Часы показывали начало девятого. В маленькое окно светило утреннее солнце, но перед глазами Колякина кренились огромные клетки, сваренные из арматуры, — так называемые тигрятники, хотя сажали в них не тигров, а людей. Тяжёлые дубинки и специальные рогатины, которыми зэков прижимали, как обложенных медведей. Сети, которые полагалось набрасывать на непокорных. Штрафные изоляторы с газом, побоями, опущенными почками, сломанными рёбрами, выбитыми зубами. И запах бойни над утренним плацем, где разом «вскрываются» [158] несколько сотен заключённых…
«О Господи!..» Колякин вздрогнул, отвернулся от окна и, как был в майке и трусах, заходил по комнате. Ему натурально хотелось умереть. Потому что он никогда больше не засмеётся, подхватывая на руки Катюшку, даже не улыбнётся, поглаживая пятачок Карменситы, вообще не сможет думать ни о чём добром и чистом. Только о пресс-хатах, о беззаконии и беспределе, о кумовстве, о горе человеческом… об офицерской чести, вывалянной в грязи. Господи Всевышний, что же это за дьявольская игра, в которой он, майор Колякин, ещё и не самая последняя пешка?..
Вот именно — дьявольская. Люди такого выдумать не могли. Людям, конечно, не занимать сволочизма, но всё имеет предел. А вот когда бюргеры, вчера ещё смирные и работящие, выворачивают рты в многотысячном «Хайль!», когда дети пачками стучат на родителей, изобличая их укрывателями евреев, нехристями, христианами, кулаками, коммунистами — нужное подчеркнуть, — так и кажется, что где-то приоткрылась дыра, в которую нашёптывают извне. Может, солнце скоро вправду станет как власяница, луна — как кровь и небо — как свиток?.. Или всё это уже случилось, а мы не заметили? Потому что всякий раз поплёвывали и забывали? Потому что пили сперва горькую, потом рассол и продолжали жить как ни в чём не бывало?..

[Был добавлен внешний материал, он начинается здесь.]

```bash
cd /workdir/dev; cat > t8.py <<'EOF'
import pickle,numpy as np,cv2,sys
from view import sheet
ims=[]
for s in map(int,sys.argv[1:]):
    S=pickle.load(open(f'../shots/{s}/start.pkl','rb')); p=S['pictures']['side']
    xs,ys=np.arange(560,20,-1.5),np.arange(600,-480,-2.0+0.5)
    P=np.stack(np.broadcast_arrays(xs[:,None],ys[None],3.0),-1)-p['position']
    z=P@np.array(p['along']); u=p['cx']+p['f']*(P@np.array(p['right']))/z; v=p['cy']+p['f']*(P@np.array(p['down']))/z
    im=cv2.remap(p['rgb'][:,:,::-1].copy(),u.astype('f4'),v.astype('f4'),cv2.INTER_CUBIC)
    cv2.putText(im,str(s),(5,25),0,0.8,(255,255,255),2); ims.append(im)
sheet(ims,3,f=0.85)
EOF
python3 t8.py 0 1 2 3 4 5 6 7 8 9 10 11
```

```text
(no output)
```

Когда иссякли даже матюги, Колякин не выдержал и заплакал:
— Господи, значит, и я такой же зверь? Нелюдь, чудище двуногое? Как мне Катьке своей в глаза смотреть? Или Ксюхе вот? Которую такие же чудища лишили зрения, детства, отца отняли. И что же мне, вот так всю жизнь оставшуюся? До полковничьей папахи? Или, тьфу-тьфу-тьфу, генеральской? А потом — пожалуйте на заслуженный отдых? Чем заслуженный? Кровью людской?.. Нет уж, на хрен… — Колякин застонал, скрипнул зубами, мосластым кулаком вытер глаза. — Сегодня же рапорт об увольнении напишу. И хрен с ней, с этой долбаной службой, хрен с ней, с грёбаной пенсией, без ваших сребреников обойдусь…
Колякин икнул и понял, что по-настоящему жалко было лишь свиноферму. Но зато всеми фибрами, опять же до слёз. Он знал: стоит ему уйти и новые хозяева всё испортят, испоганят породу, элитных свиноматок пустят на шашлык. «Карменсита, девочка… Всё ли у тебя ладно, может, ты там уже родила?..»
Мысль о свиноферме чудесным образом подбодрила Колякина, заставила поверить, что жизнь состояла не из одной лишь мрази да грязи. Спускаясь вниз, он услышал Ксюхин голос: мать с дочерью завтракали. По другую сторону стола разместился хозяин дома — пил чай под шоколадный торт. Рогатый Георгий, устроившись в углу, смотрел на него преданно, как бородатая собака.
— Доброе утро, — поздоровался Колякин. — Чаи да сахары.
— И тебе, майор, не хворать, — кивнул старый партизан. — Присаживайся давай, в ногах правды нет. И за гостинец спасибо. Испечено знатно.
— Да не за что. — Колякин шагнул к холодильнику, взял с крышки пакет и положил на стол таким образом, чтобы плёнка задела пальчики Ксюхи. — Это тебе.
— Мне? — удивилась та, потом положила ложку. — Ух ты! Да это же шишка, которую Буратино Карабасу в пасть запихал. Колючая! А больша-а-ая…
— Это ананас, — улыбнулась Алёна. — Он очень полезный. И вкусный. Только ты сначала кашу доешь… — Она благодарно подняла глаза на майора. — Спасибо, Андрей. Ну что, чаю? Или, может, полрюмочки для настроения?
Как ни бодрился Колякин, его зелёная физиономия не укрылась от внимательного женского взгляда.
— Ох нет, лучше чаю. Крепкого-крепкого. — Майор вздрогнул, сел и спросил: — А где Володя?
— Где ж ему быть — на службе, он теперь встаёт ни свет ни заря, — усмехнулся старик, отхлебнул из чашки и как бы ненароком поинтересовался: — Ну а сам-то нынче хорошо ли спал-почивал? Добрые ли сны видел? Единорог не приходил?
Он усмехался, вроде бы шутки шутил, но глаза из-под кустистых бровей смотрели пронзительно, цепко и тяжело.
— Паршиво спал, — сознался Колякин. — Ох, лучше не вспоминать.